Hal tersebut diprediksi dapat menghemat devisa 6 miliar dolar AS per tahun. Selain itu, pemerintah telah memberikan fasilitas bebas pajak (tax holiday) hingga 50 tahun bagi pengusaha yang berorientasi ekspor.

BKPM akan mendorong peningkatan investasi di hulu industri meski dalam jangka pendek akan ada kebutuhan impor yang meningkat akibat investasi tersebut. ”Kalau impor barang modal untuk investasi di hulu industri itu masih sangat kita perlukan, malah harus. Karena nantinya mengurangi ketergantungan impor bahan baku,” jelas Tom.

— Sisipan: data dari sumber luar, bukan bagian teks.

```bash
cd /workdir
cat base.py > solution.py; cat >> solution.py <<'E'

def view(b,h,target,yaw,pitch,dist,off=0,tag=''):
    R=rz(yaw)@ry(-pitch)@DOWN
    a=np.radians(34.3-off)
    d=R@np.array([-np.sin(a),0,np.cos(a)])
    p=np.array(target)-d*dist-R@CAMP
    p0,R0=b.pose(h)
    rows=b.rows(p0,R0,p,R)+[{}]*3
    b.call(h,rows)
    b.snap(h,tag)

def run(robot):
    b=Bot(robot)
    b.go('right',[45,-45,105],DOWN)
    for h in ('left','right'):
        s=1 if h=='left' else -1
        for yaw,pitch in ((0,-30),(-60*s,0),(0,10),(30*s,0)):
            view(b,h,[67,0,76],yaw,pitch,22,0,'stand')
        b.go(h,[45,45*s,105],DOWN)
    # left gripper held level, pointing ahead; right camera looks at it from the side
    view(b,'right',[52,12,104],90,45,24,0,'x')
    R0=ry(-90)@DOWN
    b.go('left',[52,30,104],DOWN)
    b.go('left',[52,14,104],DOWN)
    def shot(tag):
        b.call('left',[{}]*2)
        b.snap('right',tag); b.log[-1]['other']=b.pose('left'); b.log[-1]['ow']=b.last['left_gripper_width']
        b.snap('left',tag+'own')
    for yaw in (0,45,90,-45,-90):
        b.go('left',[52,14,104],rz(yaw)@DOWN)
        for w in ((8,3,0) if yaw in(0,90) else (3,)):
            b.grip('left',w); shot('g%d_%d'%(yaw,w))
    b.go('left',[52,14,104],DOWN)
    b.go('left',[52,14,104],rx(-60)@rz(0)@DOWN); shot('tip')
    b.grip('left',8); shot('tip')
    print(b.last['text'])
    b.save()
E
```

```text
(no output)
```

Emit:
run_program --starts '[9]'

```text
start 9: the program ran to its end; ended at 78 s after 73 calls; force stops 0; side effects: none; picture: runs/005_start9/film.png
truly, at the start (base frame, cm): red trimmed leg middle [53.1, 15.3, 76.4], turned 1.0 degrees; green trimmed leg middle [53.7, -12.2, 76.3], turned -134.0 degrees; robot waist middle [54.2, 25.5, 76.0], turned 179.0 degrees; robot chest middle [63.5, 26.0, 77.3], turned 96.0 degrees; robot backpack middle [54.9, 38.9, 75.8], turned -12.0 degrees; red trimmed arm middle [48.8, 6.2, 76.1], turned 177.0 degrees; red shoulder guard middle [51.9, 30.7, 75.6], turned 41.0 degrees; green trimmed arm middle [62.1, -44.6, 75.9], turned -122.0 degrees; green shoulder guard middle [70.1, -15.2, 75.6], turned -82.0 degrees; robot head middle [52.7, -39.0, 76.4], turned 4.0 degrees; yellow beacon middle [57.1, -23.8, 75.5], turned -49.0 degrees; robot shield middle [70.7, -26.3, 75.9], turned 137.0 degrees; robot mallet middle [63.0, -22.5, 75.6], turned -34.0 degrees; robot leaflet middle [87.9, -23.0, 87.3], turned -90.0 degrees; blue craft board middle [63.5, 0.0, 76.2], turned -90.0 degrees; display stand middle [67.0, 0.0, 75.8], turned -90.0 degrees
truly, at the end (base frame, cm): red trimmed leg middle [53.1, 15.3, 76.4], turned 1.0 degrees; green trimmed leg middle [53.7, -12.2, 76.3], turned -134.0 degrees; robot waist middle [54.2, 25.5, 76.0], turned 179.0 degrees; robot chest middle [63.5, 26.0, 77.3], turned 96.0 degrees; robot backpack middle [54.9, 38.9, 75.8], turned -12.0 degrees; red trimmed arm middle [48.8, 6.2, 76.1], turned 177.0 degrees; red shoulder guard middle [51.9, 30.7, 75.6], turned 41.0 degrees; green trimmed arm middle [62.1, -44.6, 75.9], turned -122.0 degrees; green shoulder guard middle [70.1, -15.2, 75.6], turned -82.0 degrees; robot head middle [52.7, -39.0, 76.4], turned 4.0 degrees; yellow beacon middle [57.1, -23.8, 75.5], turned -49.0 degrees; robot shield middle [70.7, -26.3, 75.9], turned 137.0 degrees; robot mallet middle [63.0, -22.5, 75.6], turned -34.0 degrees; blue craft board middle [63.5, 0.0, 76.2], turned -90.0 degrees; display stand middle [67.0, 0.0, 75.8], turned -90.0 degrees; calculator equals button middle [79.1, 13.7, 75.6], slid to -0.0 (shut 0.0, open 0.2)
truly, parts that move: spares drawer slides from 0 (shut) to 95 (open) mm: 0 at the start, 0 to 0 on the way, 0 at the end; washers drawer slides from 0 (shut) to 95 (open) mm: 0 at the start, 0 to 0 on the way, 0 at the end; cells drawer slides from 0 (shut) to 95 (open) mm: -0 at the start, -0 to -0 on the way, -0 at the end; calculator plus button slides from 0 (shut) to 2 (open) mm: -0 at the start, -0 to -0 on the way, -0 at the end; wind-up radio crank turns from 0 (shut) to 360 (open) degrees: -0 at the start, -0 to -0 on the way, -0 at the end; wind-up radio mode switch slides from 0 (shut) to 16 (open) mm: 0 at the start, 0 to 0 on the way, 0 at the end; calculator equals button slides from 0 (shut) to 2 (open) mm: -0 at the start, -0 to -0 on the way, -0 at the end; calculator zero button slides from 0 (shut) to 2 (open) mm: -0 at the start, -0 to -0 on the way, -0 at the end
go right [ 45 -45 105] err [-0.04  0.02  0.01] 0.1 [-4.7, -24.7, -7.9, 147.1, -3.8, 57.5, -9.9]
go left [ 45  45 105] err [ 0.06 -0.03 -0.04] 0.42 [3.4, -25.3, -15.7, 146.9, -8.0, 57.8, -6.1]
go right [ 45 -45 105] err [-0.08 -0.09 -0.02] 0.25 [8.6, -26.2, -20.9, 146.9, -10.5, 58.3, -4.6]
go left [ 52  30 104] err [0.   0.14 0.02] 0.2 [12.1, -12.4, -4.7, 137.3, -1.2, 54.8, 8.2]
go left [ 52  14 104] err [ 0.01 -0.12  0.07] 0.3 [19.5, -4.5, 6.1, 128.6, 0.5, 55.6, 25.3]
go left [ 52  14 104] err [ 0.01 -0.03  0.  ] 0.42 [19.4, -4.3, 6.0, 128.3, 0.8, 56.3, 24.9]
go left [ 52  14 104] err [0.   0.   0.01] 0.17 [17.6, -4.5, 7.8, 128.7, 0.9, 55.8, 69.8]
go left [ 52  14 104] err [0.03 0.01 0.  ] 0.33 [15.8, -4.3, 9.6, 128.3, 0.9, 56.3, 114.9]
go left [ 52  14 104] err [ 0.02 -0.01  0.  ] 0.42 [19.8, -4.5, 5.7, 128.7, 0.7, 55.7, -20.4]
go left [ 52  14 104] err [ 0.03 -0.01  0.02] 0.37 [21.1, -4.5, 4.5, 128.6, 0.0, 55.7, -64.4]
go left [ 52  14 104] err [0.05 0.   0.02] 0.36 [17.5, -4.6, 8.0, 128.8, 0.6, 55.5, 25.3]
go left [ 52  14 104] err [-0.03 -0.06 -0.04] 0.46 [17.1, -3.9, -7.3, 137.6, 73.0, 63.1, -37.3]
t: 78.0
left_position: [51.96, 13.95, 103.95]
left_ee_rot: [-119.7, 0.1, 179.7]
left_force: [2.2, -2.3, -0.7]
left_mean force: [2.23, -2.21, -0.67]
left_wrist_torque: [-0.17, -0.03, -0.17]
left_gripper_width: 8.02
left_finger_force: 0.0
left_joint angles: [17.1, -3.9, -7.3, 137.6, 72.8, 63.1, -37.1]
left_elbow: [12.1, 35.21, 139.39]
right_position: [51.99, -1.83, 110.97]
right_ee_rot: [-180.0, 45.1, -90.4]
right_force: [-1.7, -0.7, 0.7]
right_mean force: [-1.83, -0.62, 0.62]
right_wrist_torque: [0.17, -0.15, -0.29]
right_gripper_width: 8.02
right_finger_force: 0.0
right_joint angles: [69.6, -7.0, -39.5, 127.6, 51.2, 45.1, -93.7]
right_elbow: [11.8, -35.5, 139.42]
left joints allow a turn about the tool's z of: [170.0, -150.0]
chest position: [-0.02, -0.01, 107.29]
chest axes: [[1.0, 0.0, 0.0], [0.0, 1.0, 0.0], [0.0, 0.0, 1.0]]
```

BKPM juga bakal mendorong realisasi investasi untuk industri kreatif, industri digital, dan pariwisata. Bisnis di sektor tersebut saat ini sangat potensial. Dia menjelaskan, jika dilihat per kuartal, realisasi investasi juga menunjukkan tren penurunan.

Realisasi investasi pada kuartal I sebesar Rp185,3 triliun. Kemudian, pada kuartal II turun menjadi Rp176,3 triliun. Penanaman modal dalam negeri (PMDN) masih tumbuh Rp4,2 triliun, sedangkan penanaman modal asing (PMA) terkoreksi Rp13,2 triliun.

”Kenapa melambat dari kuartal I ke kuartal II? Karena ada realisasi investasi raksasa di bidang e-commerce dan digital economy yang sangat mengangkat realisasi investasi pada kuartal I,” ungkapnya.

Dia optimistis pada kuartal III dan IV sumbangan investasi dari industri kreatif dan pariwisata dapat ditingkatkan. Sebab, pemerintah juga menggenjot sektor pariwisata untuk menambah devisa sehingga berdampak pada pertumbuhan investasi.

Ekonom BCA David Sumual menambahkan, realisasi investasi telihat tumbuh melambat karena sebagian investor besar yang masuk ke Indonesia telah selesai menanamkan modalnya pada kuartal III 2017 hingga kuartal I 2018.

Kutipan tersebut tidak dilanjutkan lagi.